What translates directly from the lessons of AIDS to today's planetary crisis, is that there was no way to know then, how many people would die of AIDS and if the community would be torn apart and disappear. So when people tell me that Al Gore's movie won't stop global warming, I have to ask why do you need such certainty in order to support the movie? Just to go is to participate in a collective attempt at consciousness raising and that is in itself powerful.

There is a scene in the movie that is easy to miss, but it holds a key to the path we must take. In this scene a research scientist is pulling out an ice core. The ice cores can be dated as precisely as tree rings. He points to a brownish part, after which the ice is clean again.

"There right there, is when the U.S. passed the clean air act in 1970".
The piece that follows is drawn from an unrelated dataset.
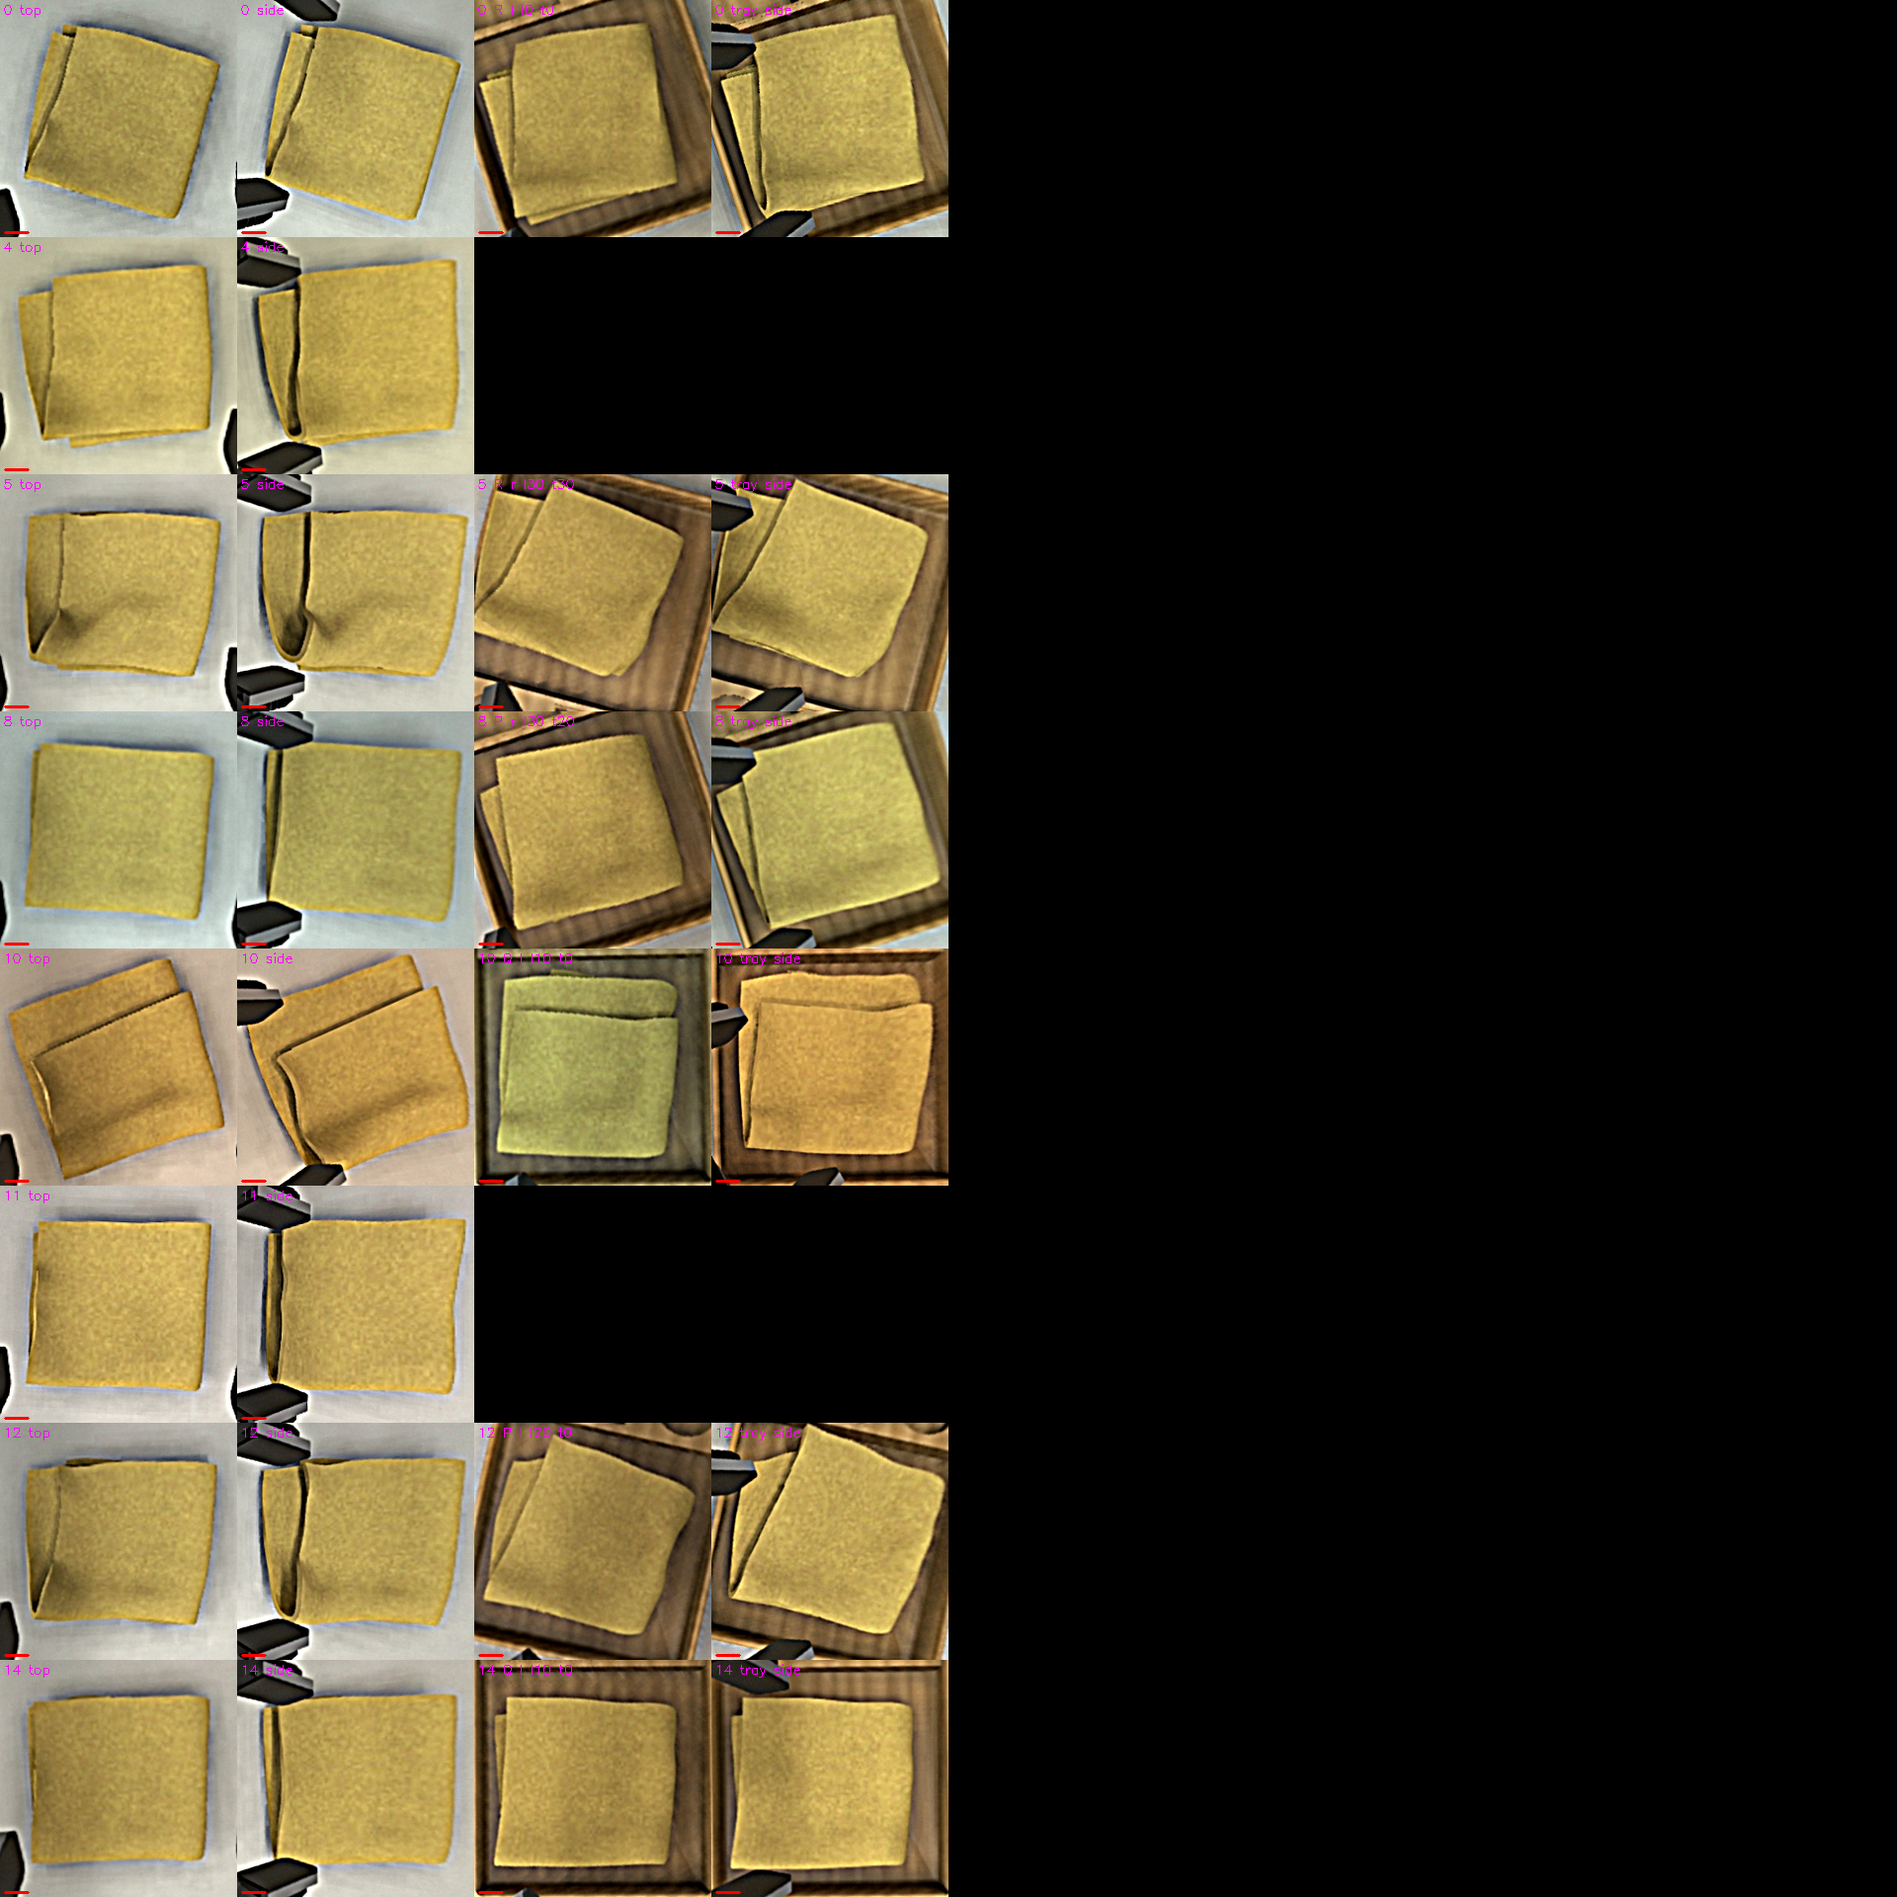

It took me a moment to realize, hey Antarctica is a long way from the U.S. yet here we can see a definite change from one point to the next that is attributed to a policy change in this one country. No wonder everyone is waiting for the U.S. to wake up. And you cannot lay the blame on China. China has emission standards for cars sold in their country that will, in two years, exceed what we are aiming for here in California for the year 2016. So are automakers gearing up to make cars for the Chinese market? Perhaps they are (secretly), but meanwhile they are suing California to keep those emission standards at the low federal levels, presumably so they can continue to sell those ever popular, planet-busting behemoths that make them more money.

Gore and Clinton had tried to persuade Congress that they had to support Kyoto. That Congress did not was of extreme frustration to Gore. These supposed leaders will not lead; these Congressmen will not act, he explained, "unless something is on the tip of the tongue of every constituent". Gore has given us, with this movie, the means to make this an issue on the tip of the tongue of every constituent.

Okay so they may not be going to see it in Podunk whatever. But enough will see it, in progressive enough spots of the country, to change policy. People motivated to write a letter to their representative, a letter to the editor, call up a radio talk show or embarrass a TV reporter into listing global warming on their top ten list of national concerns. We are not going to reduce emissions with Prius sales alone (although that will certainly send a message to automakers). This is going to have to be written into our laws. Already the list of U.S. cities that have pledged to reduce carbon emissions fills a couple of pages. They have proven, too, that it makes economic sense.

See the movie. It won't stop global warming, but it is filled with 'aha' moments and vital statistics about the state of the planet. And you may just feel less inconvenienced about doing what needs to be done even if it just means talking about it to friends or taking somebody else to see it.